Groenbemestermengsels hebben een positief effect op de bodemkwaliteit. Hoe met de keuze voor soorten het bodemleven gestuurd kan worden, wordt onderzocht.
Groenbemestermengsels hebben in tien jaar tijd een vaste plaats verworven op de Nederlandse akkers. Volgens Liesje Mommer, hoogleraar plantenecologie van Wageningen UR, is dat gezien vanuit de ecologie logisch. Op de TerraLife Innovatie-middag van DSV-zaden in Ven-Zelderheide (L.) zei ze dat uit twintig jaar proeven die wereldwijd uitgevoerd zijn veel voordelen ten opzichte van monoculturen naar voren komen. De verschillende soorten stimuleren elkaar, vormen meer massa en zorgen voor een actiever bodemleven.

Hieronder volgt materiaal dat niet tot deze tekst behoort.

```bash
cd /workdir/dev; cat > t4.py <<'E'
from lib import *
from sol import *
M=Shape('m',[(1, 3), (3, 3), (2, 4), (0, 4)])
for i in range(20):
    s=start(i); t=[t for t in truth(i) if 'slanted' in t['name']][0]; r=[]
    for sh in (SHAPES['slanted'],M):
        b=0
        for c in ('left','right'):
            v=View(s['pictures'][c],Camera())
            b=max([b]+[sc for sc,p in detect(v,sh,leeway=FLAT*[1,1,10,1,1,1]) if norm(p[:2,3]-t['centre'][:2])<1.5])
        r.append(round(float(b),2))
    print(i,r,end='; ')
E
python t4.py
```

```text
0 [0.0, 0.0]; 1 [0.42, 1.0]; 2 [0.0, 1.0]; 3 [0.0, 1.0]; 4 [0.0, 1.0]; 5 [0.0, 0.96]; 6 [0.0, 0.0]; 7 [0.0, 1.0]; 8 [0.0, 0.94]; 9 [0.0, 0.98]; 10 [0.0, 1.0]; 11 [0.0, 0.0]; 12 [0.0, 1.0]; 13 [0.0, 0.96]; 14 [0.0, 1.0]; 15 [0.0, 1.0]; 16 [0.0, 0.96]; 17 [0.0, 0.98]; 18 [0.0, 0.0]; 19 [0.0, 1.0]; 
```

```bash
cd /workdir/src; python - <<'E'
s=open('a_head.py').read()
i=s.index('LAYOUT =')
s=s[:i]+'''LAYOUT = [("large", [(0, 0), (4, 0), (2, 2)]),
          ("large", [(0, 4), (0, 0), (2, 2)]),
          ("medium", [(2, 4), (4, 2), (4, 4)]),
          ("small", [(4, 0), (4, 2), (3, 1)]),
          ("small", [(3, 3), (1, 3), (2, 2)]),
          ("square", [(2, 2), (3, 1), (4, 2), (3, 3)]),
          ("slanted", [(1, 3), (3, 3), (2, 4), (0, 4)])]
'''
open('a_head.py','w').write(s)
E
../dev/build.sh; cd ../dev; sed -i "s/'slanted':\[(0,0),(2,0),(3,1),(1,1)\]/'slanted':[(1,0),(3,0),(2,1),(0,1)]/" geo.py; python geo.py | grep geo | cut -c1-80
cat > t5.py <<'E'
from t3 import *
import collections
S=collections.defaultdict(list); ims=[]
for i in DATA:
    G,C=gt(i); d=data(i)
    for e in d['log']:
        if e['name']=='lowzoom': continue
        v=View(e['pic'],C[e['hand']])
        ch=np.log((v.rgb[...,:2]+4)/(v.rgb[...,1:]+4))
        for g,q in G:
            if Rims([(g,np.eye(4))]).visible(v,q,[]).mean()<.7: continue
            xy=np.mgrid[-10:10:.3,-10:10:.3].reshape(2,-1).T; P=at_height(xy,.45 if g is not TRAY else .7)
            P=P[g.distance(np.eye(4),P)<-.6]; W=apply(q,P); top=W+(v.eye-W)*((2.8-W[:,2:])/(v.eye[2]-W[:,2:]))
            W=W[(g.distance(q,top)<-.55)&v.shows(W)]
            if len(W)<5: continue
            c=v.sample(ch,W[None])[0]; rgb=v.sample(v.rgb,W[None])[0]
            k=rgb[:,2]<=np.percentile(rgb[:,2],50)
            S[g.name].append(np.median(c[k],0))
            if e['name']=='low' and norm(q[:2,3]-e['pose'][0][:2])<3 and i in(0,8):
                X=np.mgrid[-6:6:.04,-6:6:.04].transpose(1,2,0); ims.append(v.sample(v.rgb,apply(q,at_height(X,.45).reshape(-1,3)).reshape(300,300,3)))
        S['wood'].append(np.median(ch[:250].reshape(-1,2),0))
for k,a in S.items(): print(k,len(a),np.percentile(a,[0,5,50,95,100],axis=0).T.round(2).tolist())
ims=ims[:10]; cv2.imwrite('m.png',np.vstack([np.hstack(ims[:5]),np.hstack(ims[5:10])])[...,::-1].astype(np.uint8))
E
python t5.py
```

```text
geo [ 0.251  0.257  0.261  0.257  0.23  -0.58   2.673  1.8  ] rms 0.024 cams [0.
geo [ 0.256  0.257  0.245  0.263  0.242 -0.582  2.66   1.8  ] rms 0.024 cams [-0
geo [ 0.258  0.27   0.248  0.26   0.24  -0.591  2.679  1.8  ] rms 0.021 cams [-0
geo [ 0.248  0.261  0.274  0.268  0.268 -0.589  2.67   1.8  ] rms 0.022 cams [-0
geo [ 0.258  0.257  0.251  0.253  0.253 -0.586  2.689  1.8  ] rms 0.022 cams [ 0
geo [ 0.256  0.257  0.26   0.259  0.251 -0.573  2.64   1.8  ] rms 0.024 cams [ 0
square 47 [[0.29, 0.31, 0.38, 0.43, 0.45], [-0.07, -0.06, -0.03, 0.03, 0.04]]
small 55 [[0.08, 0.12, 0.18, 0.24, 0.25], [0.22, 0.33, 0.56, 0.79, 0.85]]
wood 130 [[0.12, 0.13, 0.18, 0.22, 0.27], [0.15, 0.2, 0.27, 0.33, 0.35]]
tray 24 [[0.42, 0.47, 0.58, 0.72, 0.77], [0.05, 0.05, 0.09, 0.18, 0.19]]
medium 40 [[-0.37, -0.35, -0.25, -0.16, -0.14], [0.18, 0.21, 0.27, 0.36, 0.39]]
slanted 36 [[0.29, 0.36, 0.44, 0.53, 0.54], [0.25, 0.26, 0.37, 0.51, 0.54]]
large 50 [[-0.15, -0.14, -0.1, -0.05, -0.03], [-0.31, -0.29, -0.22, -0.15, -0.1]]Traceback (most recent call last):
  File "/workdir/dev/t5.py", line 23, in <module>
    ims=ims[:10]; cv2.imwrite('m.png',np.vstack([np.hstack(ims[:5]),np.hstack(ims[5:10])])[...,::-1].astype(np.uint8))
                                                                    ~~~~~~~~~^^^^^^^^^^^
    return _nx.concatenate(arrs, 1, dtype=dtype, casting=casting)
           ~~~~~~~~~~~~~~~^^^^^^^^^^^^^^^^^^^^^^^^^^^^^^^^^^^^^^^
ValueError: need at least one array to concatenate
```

Grote verschillen in groenbemestersoorten
Een belangrijke onderzoeksvraag is wat het effect van groenbemestersoorten op pathogenen en hun antagonisten in de bodem is. Het lijkt erop dat gewassen bij een actief bodemleven minder last hebben van pathogenen. Hoe dat precies werkt, is nog niet duidelijk. Mommer noemt deze materie ‘onwijs ingewikkeld’. Daarom is binnen PPS Groenbemesters (Publiek Private Samenwerking) een onderzoek opgestart om te bepalen welke invloed verschillende groenbemesters hebben op het bodemleven.
De eerste resultaten laten zien dat tussen de soorten grote verschillen zijn. Mommers wil gezien de nog beperkte onderzoeksdata niet verder ingaan op de bevindingen uit het onderzoek.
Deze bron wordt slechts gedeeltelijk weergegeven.